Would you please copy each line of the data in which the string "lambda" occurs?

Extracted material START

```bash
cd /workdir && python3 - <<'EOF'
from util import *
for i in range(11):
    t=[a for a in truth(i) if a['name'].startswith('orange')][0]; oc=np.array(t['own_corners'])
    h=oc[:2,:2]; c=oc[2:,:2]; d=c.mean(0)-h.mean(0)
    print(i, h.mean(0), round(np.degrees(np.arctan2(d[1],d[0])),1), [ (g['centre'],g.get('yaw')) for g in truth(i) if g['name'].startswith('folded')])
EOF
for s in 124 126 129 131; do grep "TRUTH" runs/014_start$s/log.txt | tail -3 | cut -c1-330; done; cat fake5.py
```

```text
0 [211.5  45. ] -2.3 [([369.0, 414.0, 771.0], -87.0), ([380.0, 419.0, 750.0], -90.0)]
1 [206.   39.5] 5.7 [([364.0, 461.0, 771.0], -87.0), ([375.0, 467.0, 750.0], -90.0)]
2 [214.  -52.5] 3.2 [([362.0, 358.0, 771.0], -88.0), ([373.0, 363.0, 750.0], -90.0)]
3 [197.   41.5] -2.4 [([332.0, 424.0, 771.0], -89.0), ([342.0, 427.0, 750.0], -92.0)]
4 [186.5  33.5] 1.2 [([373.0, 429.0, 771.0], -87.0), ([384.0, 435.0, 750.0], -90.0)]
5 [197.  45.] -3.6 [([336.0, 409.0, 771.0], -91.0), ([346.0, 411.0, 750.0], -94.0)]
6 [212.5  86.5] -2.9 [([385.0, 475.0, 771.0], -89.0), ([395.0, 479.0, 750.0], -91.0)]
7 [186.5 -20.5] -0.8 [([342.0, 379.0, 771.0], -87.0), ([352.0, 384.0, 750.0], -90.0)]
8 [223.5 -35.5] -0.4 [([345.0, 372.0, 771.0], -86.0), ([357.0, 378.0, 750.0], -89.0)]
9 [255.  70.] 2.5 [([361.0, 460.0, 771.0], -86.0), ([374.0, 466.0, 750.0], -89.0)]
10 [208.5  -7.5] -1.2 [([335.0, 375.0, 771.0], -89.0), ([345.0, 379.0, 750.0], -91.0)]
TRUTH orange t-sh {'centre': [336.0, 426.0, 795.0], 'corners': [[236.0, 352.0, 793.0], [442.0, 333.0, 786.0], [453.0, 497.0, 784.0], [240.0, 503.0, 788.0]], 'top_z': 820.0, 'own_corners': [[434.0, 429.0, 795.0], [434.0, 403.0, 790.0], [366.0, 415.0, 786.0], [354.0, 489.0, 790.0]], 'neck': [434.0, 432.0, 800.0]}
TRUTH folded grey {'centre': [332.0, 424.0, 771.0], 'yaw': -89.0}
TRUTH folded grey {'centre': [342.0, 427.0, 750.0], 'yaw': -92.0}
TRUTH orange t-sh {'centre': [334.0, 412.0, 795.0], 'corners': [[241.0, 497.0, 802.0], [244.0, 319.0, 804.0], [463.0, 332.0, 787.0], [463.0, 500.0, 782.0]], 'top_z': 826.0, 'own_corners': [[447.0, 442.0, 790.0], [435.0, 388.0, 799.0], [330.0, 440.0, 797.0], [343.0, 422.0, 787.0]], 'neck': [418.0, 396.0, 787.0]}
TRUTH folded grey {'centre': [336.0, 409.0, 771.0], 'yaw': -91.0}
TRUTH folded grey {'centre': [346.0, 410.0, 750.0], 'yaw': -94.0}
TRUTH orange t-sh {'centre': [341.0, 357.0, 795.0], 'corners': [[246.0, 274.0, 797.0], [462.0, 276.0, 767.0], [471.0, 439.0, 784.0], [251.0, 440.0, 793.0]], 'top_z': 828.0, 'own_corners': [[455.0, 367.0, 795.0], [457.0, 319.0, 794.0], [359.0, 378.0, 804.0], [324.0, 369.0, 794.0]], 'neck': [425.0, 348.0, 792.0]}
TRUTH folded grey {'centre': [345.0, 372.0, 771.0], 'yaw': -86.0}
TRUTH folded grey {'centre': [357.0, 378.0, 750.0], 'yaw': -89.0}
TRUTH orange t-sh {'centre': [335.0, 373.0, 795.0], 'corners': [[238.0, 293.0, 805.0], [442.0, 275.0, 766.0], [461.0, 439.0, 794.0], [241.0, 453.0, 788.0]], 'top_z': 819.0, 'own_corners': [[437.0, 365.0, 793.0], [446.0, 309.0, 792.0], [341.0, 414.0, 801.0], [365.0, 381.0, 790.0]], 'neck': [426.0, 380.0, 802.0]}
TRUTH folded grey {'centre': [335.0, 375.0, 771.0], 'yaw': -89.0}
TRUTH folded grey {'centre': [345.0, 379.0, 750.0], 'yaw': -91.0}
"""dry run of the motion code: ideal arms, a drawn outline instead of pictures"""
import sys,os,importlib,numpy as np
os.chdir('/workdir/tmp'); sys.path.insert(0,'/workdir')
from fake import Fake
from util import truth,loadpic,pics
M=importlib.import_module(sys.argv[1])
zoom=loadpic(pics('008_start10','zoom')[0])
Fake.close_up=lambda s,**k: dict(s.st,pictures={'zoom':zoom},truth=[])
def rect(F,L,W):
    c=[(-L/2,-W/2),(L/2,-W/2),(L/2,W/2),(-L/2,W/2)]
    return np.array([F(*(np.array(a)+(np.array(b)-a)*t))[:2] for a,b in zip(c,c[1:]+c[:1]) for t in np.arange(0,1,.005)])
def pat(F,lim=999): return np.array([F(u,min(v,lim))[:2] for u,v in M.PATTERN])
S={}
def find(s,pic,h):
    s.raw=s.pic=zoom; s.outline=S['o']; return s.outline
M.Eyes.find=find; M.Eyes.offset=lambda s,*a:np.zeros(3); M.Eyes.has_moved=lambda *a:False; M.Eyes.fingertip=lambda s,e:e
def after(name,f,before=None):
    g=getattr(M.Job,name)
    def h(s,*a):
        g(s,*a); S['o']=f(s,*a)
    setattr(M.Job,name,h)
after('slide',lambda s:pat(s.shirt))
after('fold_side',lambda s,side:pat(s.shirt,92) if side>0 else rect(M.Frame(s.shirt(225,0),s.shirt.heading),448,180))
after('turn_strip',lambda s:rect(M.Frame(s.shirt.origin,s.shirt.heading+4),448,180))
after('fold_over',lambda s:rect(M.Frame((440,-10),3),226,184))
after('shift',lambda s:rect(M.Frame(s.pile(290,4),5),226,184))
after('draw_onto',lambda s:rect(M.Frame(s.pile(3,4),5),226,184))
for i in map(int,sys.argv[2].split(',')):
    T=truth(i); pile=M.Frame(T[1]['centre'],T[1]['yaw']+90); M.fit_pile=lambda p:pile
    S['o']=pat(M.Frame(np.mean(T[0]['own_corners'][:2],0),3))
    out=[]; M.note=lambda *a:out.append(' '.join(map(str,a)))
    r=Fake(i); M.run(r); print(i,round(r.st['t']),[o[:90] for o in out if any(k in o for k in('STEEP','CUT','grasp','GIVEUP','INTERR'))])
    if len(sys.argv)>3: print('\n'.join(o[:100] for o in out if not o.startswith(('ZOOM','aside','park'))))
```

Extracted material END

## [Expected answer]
Fake.close_up=lambda s,**k: dict(s.st,pictures={'zoom':zoom},truth=[])
M.Eyes.find=find; M.Eyes.offset=lambda s,*a:np.zeros(3); M.Eyes.has_moved=lambda *a:False; M.Eyes.fingertip=lambda s,e:e
after('slide',lambda s:pat(s.shirt))
after('fold_side',lambda s,side:pat(s.shirt,92) if side>0 else rect(M.Frame(s.shirt(225,0),s.shirt.heading),448,180))
after('turn_strip',lambda s:rect(M.Frame(s.shirt.origin,s.shirt.heading+4),448,180))
after('fold_over',lambda s:rect(M.Frame((440,-10),3),226,184))
after('shift',lambda s:rect(M.Frame(s.pile(290,4),5),226,184))
after('draw_onto',lambda s:rect(M.Frame(s.pile(3,4),5),226,184))
    T=truth(i); pile=M.Frame(T[1]['centre'],T[1]['yaw']+90); M.fit_pile=lambda p:pile
    out=[]; M.note=lambda *a:out.append(' '.join(map(str,a)))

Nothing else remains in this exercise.